The Stripe service connection will create a connection to Stripe's API, and will use Stripe's official OpenAPI spec to provide a fully selectable GraphQL API.

Connecting Stripe

Getting a Stripe API key

To connect Stripe you'll need your Stripe API Secret Key which begins with sk_test_ and is available in the Stripe Dashboard at Developers → API Keys. That link will take you to your Stripe test credentials, for a production site be sure to use your Live API Key from Stripe.

Getting a Stripe API Key

Adding the Stripe service

Go to your project's API tab. Then, select Connect Service on the left side of the schema page. From here, select Stripe as the service you'd like to connect.

Next, fill in the required information.
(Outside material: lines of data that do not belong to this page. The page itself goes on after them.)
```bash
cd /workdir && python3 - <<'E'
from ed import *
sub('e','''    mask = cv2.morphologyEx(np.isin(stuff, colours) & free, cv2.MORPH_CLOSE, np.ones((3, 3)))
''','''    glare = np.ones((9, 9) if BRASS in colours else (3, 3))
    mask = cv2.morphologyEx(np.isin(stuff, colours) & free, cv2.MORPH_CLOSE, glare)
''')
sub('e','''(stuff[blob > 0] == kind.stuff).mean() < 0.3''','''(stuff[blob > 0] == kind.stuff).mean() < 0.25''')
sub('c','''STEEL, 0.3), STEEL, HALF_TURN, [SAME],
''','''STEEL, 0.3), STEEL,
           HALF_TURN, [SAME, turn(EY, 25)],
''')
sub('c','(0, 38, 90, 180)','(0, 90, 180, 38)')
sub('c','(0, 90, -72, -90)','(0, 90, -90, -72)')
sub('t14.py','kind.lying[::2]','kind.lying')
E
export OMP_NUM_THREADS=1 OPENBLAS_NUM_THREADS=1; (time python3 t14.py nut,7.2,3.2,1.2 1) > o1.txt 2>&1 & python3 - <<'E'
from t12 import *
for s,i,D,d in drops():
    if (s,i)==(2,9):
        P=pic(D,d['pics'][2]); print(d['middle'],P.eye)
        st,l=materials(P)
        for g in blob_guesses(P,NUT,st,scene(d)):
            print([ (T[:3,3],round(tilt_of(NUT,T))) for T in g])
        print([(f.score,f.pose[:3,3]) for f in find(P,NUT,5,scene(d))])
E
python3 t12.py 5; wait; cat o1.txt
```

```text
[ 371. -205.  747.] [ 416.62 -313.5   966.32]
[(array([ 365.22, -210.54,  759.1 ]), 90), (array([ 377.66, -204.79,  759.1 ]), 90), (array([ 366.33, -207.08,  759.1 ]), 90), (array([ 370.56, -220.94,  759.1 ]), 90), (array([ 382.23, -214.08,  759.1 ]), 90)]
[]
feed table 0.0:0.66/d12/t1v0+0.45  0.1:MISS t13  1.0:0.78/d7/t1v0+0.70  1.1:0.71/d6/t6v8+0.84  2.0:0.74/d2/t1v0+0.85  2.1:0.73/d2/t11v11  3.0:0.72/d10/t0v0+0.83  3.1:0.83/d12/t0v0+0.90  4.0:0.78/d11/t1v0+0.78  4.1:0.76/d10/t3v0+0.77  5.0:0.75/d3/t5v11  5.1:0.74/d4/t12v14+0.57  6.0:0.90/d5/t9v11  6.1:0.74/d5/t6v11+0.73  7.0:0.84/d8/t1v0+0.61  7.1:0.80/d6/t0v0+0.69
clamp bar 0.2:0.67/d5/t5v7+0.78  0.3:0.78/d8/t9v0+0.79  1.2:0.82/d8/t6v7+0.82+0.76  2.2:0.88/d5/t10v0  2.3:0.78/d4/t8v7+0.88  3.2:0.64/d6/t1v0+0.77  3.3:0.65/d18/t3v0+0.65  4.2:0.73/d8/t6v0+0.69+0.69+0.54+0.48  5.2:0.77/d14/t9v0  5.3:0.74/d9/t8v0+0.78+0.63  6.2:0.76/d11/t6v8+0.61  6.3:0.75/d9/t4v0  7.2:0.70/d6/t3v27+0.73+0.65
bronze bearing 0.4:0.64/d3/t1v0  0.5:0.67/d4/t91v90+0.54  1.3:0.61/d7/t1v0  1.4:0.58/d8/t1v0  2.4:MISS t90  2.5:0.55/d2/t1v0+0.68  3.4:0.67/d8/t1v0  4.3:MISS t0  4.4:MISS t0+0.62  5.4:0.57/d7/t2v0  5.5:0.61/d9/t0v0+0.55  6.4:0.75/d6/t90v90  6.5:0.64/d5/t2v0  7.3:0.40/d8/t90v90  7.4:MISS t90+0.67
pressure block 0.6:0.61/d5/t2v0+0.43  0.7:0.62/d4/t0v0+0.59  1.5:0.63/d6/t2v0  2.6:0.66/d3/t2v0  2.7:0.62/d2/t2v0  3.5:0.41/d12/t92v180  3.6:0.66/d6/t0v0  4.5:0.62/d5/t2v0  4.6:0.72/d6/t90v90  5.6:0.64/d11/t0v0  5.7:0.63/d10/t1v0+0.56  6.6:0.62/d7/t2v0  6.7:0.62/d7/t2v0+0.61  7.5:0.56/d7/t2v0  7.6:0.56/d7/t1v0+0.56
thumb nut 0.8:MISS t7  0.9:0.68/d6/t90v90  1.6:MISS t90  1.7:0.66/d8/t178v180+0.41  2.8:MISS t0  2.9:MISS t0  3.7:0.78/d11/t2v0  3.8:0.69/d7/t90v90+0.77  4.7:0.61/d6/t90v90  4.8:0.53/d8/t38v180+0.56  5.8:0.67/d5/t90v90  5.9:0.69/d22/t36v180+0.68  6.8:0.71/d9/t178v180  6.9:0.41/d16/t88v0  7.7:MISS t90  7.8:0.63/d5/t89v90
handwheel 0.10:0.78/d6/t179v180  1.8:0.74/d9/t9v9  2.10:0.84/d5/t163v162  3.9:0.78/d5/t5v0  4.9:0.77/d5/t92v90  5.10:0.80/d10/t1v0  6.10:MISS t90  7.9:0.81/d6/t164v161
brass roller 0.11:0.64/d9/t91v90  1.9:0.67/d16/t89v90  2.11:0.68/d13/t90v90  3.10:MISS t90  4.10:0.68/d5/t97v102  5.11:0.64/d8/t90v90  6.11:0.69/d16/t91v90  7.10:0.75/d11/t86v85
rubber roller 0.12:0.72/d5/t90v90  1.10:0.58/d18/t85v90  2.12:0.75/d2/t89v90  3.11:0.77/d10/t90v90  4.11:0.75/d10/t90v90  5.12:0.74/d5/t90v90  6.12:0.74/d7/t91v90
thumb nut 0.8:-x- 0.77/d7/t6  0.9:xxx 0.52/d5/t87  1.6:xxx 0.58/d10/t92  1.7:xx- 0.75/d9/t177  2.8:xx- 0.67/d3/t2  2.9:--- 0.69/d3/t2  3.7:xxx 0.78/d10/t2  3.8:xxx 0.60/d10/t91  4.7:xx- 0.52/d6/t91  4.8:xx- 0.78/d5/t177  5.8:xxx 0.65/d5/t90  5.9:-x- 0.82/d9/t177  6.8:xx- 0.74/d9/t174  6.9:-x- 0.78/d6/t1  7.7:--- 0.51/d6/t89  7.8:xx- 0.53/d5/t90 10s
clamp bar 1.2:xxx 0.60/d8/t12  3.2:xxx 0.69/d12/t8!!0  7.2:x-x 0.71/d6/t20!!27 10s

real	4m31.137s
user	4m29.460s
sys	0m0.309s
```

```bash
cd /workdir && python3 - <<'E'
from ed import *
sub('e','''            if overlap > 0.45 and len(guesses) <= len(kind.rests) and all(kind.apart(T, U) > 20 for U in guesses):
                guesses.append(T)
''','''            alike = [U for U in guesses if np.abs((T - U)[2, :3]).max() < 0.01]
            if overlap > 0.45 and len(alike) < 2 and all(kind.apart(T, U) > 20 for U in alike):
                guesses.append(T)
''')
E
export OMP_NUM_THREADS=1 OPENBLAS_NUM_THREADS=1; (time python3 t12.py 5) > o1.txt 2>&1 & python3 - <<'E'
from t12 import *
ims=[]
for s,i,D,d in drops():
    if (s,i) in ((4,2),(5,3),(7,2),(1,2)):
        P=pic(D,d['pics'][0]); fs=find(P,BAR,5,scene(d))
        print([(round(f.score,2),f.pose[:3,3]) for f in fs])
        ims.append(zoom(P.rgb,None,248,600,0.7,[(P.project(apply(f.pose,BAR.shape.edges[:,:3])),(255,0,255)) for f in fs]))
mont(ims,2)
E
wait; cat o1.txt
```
You can just add a human-readable name and auto-generate the slug and namespace for you, or you can change those values to suit your preferences. Here's where you will also add you Stripe API Key.

Configuring a Stripe service

tip

Your slug must be unique among all your services.

Selecting Queries & Mutations

After you select Save you will be presented with a prompt where you can select queries and mutations from the Stripe API to add to your GraphQL API. You'll notice they are all prefixed with the namespace you entered earlier.

At any time you can return to the Stripe service connection you created and select the Select Stripe Queries/Mutations button to show the selection screen again. When you add a given query all the necessary shapes to satisfy that query will also be added to your schema.

Using generated Queries & Mutations

Running a Stripe query

You will notice on the Add Queries and Mutations dialog and in the API Explorer that a variety of Args are available. For most Query types these are parameters that will scope, limit or filter your query in some way. For example, getCustomers takes an email arg which will fetch a list of customers that match that email address, exactly as the Stripe API documents.

Running a Stripe mutation

Many of the Mutation types include an input argument. This corresponds to the request body expected by many of the POST and DELETE endpoints in the Stripe API. You can enter this data in a structured way automatically take care of properly encoding it — in most cases as form data — for the request made to Stripe.